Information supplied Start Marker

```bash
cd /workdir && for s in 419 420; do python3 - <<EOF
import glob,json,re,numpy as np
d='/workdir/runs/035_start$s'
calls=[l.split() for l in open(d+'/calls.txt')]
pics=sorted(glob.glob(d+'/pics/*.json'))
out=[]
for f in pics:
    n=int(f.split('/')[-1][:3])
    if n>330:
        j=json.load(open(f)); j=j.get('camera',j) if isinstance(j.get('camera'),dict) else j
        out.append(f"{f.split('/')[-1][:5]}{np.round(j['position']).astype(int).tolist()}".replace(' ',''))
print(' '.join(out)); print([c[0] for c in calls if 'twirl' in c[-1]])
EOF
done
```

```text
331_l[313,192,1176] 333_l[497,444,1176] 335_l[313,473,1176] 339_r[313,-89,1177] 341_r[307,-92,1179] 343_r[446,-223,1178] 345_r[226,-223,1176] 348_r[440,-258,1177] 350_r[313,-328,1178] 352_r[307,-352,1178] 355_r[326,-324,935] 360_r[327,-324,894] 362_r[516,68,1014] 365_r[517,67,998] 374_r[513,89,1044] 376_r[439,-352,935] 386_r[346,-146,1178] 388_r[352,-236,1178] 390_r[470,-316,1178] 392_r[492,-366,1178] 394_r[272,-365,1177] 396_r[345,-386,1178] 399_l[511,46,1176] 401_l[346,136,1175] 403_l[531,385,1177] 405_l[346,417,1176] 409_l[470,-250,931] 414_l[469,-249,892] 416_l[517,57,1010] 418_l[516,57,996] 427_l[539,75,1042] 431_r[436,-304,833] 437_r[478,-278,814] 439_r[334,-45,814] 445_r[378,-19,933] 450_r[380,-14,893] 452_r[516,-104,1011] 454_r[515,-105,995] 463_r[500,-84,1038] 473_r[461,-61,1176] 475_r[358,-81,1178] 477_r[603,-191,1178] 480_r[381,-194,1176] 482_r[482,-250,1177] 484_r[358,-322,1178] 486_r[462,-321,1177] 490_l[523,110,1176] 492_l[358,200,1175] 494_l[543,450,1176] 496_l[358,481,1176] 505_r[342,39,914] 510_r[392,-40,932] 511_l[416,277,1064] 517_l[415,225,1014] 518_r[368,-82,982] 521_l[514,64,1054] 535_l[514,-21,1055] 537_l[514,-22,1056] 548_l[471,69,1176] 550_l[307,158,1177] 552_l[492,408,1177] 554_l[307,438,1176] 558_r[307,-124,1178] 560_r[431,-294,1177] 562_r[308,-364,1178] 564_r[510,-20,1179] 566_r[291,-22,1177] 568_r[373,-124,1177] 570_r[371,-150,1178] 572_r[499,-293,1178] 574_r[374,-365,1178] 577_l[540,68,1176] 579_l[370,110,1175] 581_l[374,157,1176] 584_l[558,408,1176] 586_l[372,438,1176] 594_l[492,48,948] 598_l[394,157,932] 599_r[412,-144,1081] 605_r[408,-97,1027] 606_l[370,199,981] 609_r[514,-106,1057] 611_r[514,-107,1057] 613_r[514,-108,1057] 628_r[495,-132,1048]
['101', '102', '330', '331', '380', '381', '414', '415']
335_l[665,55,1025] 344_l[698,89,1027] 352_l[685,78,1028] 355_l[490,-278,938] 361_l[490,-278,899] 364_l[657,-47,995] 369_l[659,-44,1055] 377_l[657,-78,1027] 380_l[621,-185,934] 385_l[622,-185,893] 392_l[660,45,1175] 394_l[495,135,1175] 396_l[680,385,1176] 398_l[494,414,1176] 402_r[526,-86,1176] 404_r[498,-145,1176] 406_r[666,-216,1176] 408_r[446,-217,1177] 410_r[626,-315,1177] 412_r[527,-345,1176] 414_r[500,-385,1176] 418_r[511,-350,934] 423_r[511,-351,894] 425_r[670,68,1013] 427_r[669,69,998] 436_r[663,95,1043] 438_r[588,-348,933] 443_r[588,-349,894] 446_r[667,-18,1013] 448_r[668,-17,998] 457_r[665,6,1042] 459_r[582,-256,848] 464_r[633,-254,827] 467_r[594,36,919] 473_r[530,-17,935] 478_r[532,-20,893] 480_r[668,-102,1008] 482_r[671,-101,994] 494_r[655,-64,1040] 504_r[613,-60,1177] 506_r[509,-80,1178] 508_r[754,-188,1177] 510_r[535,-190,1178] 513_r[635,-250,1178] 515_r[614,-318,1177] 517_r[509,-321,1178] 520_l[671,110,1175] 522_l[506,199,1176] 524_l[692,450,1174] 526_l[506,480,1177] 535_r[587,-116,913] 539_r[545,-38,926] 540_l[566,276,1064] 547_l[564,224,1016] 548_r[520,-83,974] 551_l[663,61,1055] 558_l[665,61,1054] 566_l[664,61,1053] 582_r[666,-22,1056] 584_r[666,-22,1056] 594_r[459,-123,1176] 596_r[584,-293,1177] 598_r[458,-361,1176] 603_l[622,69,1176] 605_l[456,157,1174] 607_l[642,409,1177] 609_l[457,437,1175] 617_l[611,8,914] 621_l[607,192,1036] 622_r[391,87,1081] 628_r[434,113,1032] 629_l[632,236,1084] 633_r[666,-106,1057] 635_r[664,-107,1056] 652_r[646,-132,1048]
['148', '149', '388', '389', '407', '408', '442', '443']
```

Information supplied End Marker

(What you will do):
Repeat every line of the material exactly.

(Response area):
```bash
cd /workdir && for s in 419 420; do python3 - <<EOF
import glob,json,re,numpy as np
d='/workdir/runs/035_start$s'
calls=[l.split() for l in open(d+'/calls.txt')]
pics=sorted(glob.glob(d+'/pics/*.json'))
out=[]
for f in pics:
    n=int(f.split('/')[-1][:3])
    if n>330:
        j=json.load(open(f)); j=j.get('camera',j) if isinstance(j.get('camera'),dict) else j
        out.append(f"{f.split('/')[-1][:5]}{np.round(j['position']).astype(int).tolist()}".replace(' ',''))
print(' '.join(out)); print([c[0] for c in calls if 'twirl' in c[-1]])
EOF
done
```

```text
331_l[313,192,1176] 333_l[497,444,1176] 335_l[313,473,1176] 339_r[313,-89,1177] 341_r[307,-92,1179] 343_r[446,-223,1178] 345_r[226,-223,1176] 348_r[440,-258,1177] 350_r[313,-328,1178] 352_r[307,-352,1178] 355_r[326,-324,935] 360_r[327,-324,894] 362_r[516,68,1014] 365_r[517,67,998] 374_r[513,89,1044] 376_r[439,-352,935] 386_r[346,-146,1178] 388_r[352,-236,1178] 390_r[470,-316,1178] 392_r[492,-366,1178] 394_r[272,-365,1177] 396_r[345,-386,1178] 399_l[511,46,1176] 401_l[346,136,1175] 403_l[531,385,1177] 405_l[346,417,1176] 409_l[470,-250,931] 414_l[469,-249,892] 416_l[517,57,1010] 418_l[516,57,996] 427_l[539,75,1042] 431_r[436,-304,833] 437_r[478,-278,814] 439_r[334,-45,814] 445_r[378,-19,933] 450_r[380,-14,893] 452_r[516,-104,1011] 454_r[515,-105,995] 463_r[500,-84,1038] 473_r[461,-61,1176] 475_r[358,-81,1178] 477_r[603,-191,1178] 480_r[381,-194,1176] 482_r[482,-250,1177] 484_r[358,-322,1178] 486_r[462,-321,1177] 490_l[523,110,1176] 492_l[358,200,1175] 494_l[543,450,1176] 496_l[358,481,1176] 505_r[342,39,914] 510_r[392,-40,932] 511_l[416,277,1064] 517_l[415,225,1014] 518_r[368,-82,982] 521_l[514,64,1054] 535_l[514,-21,1055] 537_l[514,-22,1056] 548_l[471,69,1176] 550_l[307,158,1177] 552_l[492,408,1177] 554_l[307,438,1176] 558_r[307,-124,1178] 560_r[431,-294,1177] 562_r[308,-364,1178] 564_r[510,-20,1179] 566_r[291,-22,1177] 568_r[373,-124,1177] 570_r[371,-150,1178] 572_r[499,-293,1178] 574_r[374,-365,1178] 577_l[540,68,1176] 579_l[370,110,1175] 581_l[374,157,1176] 584_l[558,408,1176] 586_l[372,438,1176] 594_l[492,48,948] 598_l[394,157,932] 599_r[412,-144,1081] 605_r[408,-97,1027] 606_l[370,199,981] 609_r[514,-106,1057] 611_r[514,-107,1057] 613_r[514,-108,1057] 628_r[495,-132,1048]
['101', '102', '330', '331', '380', '381', '414', '415']
335_l[665,55,1025] 344_l[698,89,1027] 352_l[685,78,1028] 355_l[490,-278,938] 361_l[490,-278,899] 364_l[657,-47,995] 369_l[659,-44,1055] 377_l[657,-78,1027] 380_l[621,-185,934] 385_l[622,-185,893] 392_l[660,45,1175] 394_l[495,135,1175] 396_l[680,385,1176] 398_l[494,414,1176] 402_r[526,-86,1176] 404_r[498,-145,1176] 406_r[666,-216,1176] 408_r[446,-217,1177] 410_r[626,-315,1177] 412_r[527,-345,1176] 414_r[500,-385,1176] 418_r[511,-350,934] 423_r[511,-351,894] 425_r[670,68,1013] 427_r[669,69,998] 436_r[663,95,1043] 438_r[588,-348,933] 443_r[588,-349,894] 446_r[667,-18,1013] 448_r[668,-17,998] 457_r[665,6,1042] 459_r[582,-256,848] 464_r[633,-254,827] 467_r[594,36,919] 473_r[530,-17,935] 478_r[532,-20,893] 480_r[668,-102,1008] 482_r[671,-101,994] 494_r[655,-64,1040] 504_r[613,-60,1177] 506_r[509,-80,1178] 508_r[754,-188,1177] 510_r[535,-190,1178] 513_r[635,-250,1178] 515_r[614,-318,1177] 517_r[509,-321,1178] 520_l[671,110,1175] 522_l[506,199,1176] 524_l[692,450,1174] 526_l[506,480,1177] 535_r[587,-116,913] 539_r[545,-38,926] 540_l[566,276,1064] 547_l[564,224,1016] 548_r[520,-83,974] 551_l[663,61,1055] 558_l[665,61,1054] 566_l[664,61,1053] 582_r[666,-22,1056] 584_r[666,-22,1056] 594_r[459,-123,1176] 596_r[584,-293,1177] 598_r[458,-361,1176] 603_l[622,69,1176] 605_l[456,157,1174] 607_l[642,409,1177] 609_l[457,437,1175] 617_l[611,8,914] 621_l[607,192,1036] 622_r[391,87,1081] 628_r[434,113,1032] 629_l[632,236,1084] 633_r[666,-106,1057] 635_r[664,-107,1056] 652_r[646,-132,1048]
['148', '149', '388', '389', '407', '408', '442', '443']
```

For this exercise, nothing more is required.